In a March 25, 2015, commentary headlined “Adding insult to injury,” the editors of the Buenos Aires Herald condemned Rojkés de Alperovich for the remarks she made to the flood victims. “Throwing in the face of somebody who has just lost his home her possession of 10 mansions (in any case a false claim, according to her) is so obviously wrong that it becomes hardly necessary to elaborate,” they stated. “This is not the first evidence of an authoritarian regime in the province governed by her husband for the last 12 years – remember that by far the bloodiest repression of the late 2013 looting occurred in Tucumán. The latest Rojkés gaffe thus largely serves to suggest that this is an authoritarian style where the sticks are much longer than the carrots.”

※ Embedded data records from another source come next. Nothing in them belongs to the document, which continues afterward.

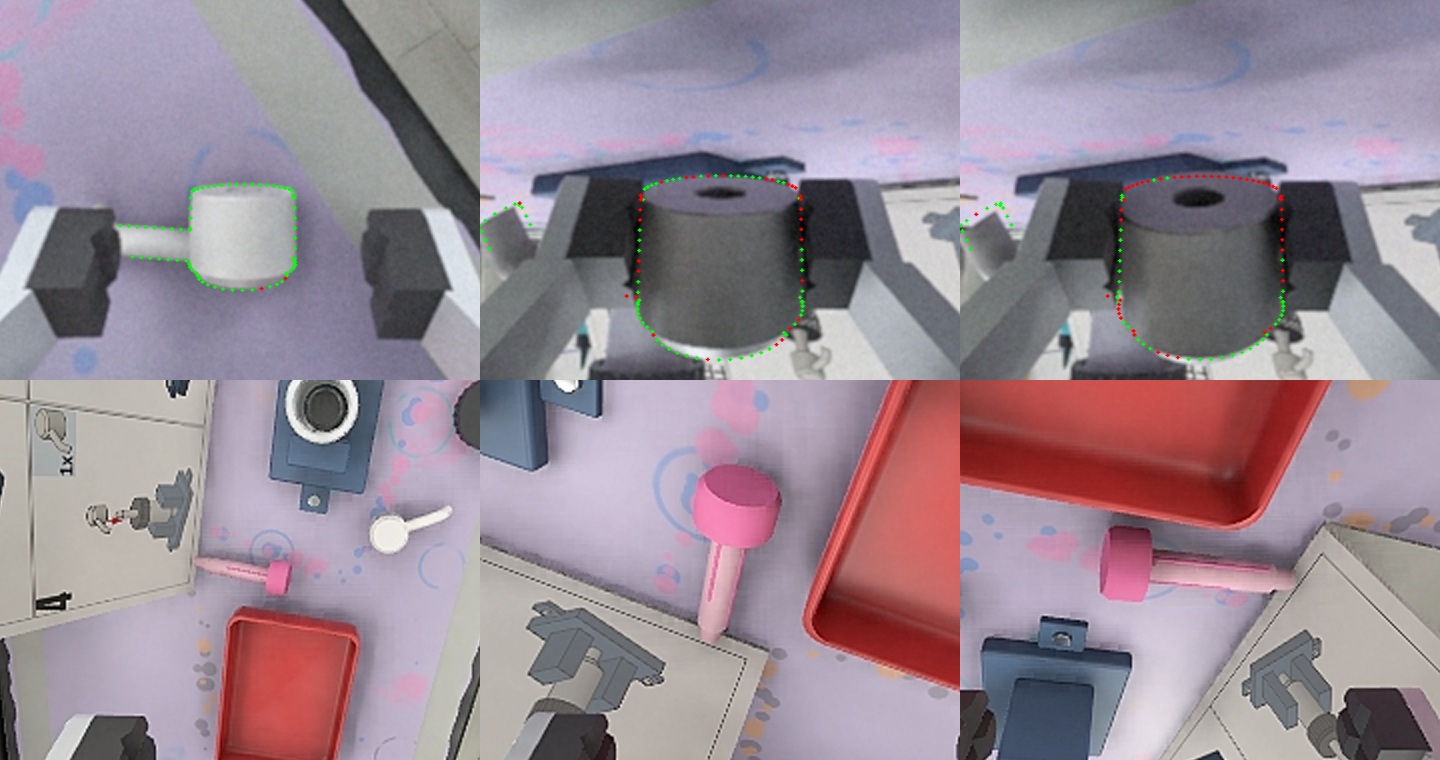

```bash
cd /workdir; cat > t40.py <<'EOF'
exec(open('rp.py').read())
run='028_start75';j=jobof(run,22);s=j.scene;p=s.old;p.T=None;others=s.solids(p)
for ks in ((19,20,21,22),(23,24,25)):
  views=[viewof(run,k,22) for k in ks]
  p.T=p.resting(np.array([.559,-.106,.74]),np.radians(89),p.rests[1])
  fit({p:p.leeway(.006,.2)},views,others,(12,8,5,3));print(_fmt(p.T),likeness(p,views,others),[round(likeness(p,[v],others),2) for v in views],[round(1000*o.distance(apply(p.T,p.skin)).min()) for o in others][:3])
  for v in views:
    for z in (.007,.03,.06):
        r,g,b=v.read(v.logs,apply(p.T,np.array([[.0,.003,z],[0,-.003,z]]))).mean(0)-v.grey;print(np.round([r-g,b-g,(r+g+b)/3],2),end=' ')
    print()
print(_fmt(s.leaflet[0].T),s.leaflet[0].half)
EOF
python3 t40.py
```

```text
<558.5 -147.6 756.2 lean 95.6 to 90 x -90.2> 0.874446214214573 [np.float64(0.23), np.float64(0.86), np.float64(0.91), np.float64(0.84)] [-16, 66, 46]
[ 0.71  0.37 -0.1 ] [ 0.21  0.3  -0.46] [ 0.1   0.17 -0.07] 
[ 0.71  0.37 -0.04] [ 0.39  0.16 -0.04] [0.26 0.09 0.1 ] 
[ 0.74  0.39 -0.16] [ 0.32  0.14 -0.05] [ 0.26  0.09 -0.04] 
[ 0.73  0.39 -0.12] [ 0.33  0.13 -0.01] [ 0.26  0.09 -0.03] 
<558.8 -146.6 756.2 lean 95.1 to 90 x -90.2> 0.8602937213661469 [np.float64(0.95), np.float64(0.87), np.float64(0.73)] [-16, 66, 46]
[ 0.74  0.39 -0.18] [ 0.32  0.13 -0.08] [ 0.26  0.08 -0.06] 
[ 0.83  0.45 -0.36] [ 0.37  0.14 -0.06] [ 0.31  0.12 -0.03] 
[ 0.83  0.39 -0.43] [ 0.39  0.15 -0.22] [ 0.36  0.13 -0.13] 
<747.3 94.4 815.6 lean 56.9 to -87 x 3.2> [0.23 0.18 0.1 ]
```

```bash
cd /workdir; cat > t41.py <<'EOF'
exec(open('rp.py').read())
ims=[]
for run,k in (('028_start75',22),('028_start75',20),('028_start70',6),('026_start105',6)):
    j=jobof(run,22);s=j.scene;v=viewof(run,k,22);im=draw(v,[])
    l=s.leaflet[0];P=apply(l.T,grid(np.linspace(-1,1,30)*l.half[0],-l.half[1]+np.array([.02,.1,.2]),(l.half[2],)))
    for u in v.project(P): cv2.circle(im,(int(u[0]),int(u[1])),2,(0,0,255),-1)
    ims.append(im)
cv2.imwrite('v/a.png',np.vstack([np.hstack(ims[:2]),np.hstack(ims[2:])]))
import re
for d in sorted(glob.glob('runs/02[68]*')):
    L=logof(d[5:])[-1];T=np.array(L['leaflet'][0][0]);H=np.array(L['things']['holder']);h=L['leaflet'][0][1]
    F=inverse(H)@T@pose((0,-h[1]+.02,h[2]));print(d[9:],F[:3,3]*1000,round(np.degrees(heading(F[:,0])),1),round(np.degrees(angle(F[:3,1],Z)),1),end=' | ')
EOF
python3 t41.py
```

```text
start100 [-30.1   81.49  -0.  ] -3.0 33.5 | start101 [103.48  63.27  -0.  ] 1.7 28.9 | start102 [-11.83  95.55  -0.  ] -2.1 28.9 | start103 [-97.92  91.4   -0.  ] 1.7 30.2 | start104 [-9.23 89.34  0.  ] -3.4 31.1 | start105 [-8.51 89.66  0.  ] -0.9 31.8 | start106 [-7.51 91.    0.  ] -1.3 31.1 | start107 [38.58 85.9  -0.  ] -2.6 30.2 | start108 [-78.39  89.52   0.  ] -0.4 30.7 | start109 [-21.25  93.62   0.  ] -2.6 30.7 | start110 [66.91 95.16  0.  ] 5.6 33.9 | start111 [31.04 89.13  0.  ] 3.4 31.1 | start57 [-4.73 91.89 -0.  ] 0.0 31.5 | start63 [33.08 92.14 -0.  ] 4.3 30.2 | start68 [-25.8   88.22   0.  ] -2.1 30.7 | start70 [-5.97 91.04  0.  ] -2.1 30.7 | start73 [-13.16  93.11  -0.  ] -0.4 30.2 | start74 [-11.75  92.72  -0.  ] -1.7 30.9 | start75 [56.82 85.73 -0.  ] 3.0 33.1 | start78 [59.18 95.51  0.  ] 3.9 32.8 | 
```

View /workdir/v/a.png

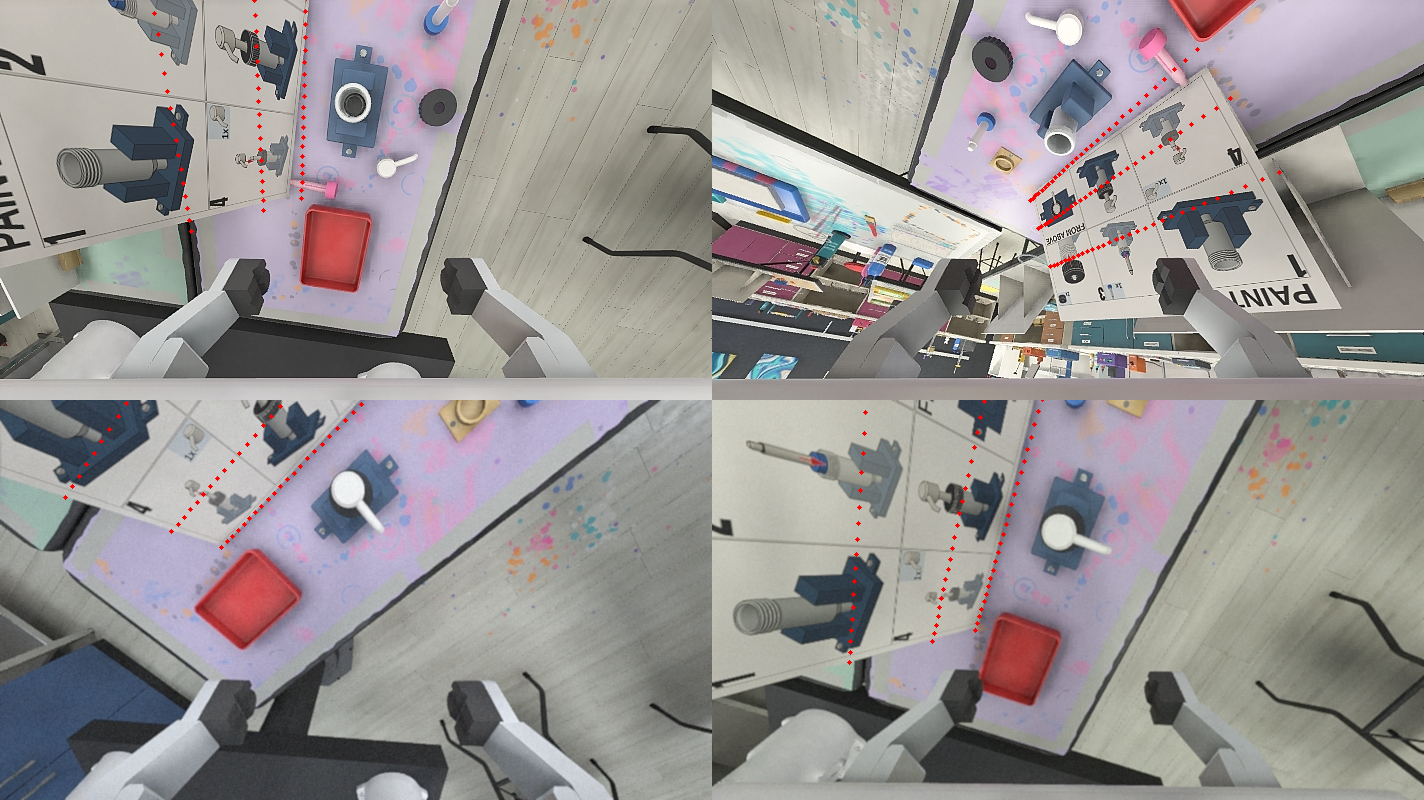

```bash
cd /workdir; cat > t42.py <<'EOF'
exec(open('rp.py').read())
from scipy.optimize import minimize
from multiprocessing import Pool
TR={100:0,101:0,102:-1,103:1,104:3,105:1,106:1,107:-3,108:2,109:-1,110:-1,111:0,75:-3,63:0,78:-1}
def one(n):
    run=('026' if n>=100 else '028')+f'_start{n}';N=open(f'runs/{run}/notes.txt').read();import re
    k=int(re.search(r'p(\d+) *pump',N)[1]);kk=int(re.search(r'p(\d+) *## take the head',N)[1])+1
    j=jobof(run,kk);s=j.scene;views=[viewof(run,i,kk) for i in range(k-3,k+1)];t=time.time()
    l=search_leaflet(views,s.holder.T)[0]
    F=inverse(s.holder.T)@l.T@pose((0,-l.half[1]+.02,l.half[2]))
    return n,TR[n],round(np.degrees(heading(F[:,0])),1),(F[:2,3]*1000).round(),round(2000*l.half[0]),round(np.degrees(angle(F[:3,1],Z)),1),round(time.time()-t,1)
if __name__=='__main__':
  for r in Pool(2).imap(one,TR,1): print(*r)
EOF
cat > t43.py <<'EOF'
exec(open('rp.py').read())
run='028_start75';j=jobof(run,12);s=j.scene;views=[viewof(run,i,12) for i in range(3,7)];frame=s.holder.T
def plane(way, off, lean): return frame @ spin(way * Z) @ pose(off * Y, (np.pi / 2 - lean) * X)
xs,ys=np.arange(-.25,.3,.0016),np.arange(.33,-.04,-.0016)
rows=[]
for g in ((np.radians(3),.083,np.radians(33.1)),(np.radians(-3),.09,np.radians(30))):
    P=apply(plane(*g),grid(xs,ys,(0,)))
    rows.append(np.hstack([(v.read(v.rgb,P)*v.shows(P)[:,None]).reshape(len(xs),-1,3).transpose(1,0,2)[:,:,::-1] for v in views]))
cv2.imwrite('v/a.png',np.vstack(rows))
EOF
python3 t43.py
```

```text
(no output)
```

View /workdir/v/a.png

In an April 2015 commentary for La Nación, Fernando Bracaccini and Renzo Lavin suggested that the incident in El Molino underscored the lack of accountability for public officials under the Kirchner government. They noted that Rojkés had not made public any information about her income or fortune since 2009, and that there was no way to know how many houses she owned. A 2013 federal law, they explained, enabled public officials to avoid disclosing their private financial or property information by putting it in the names of their spouses or children, and under provincial legislation her husband, even though serving as governor of Tucumán, was not required to disclose such data.

===Alleged Nepotism===
A July 2012 article in La Nación held up the province of Tucumán, and particularly the relatives of Rojkés and Alperovich, as “a crude example” of nepotism in government and the enrichment of Kirchner-connected families with government funds. At the time the article was published, Rojkés's sister Silvia Rojkés Temkin was the provincial Minister of Education, her brother Carlos Rojkés was an officer in the national Senate, her niece Veronica Rojkés was a member of the National Congress, and her brother was a supplier to the province of Tucumán state. Also, Paul Zeitume, Alperovich's son, was Director of Commerce for Tucumán province; Isaac Bromberg, an Alperovich cousin, was a national deputy; another cousin, Beatriz Mirkin, was a former Minister of Social Development and a current national deputy; Oscar Mirkin, yet another cousin, was Secretary of Public Works in Tucumán; and Lucia Temkin, niece of Alperovich's private secretary, was provisional president of the national Senate.

===Corruption allegations===
In November 2014, Rojkés was criticized by opposition leaders for claiming that there had been “no corruption” in Tucumán during her husband's term as governor. Opposition politician Manuel Avellaneda said that she must have a “very poor memory,” given the number of allegations of corruption that had been made against her husband, his efforts to control the judiciary, and his refusal to take action for greater transparency. Avellaneda said that according to Enrique Romero, Alperovich's administration is the “most corrupt in history.” Avellaneda stated that “as in dictatorships, corruption is the soul of the government of her husband, which is the most corrupt in the democratic history of Tucumán.”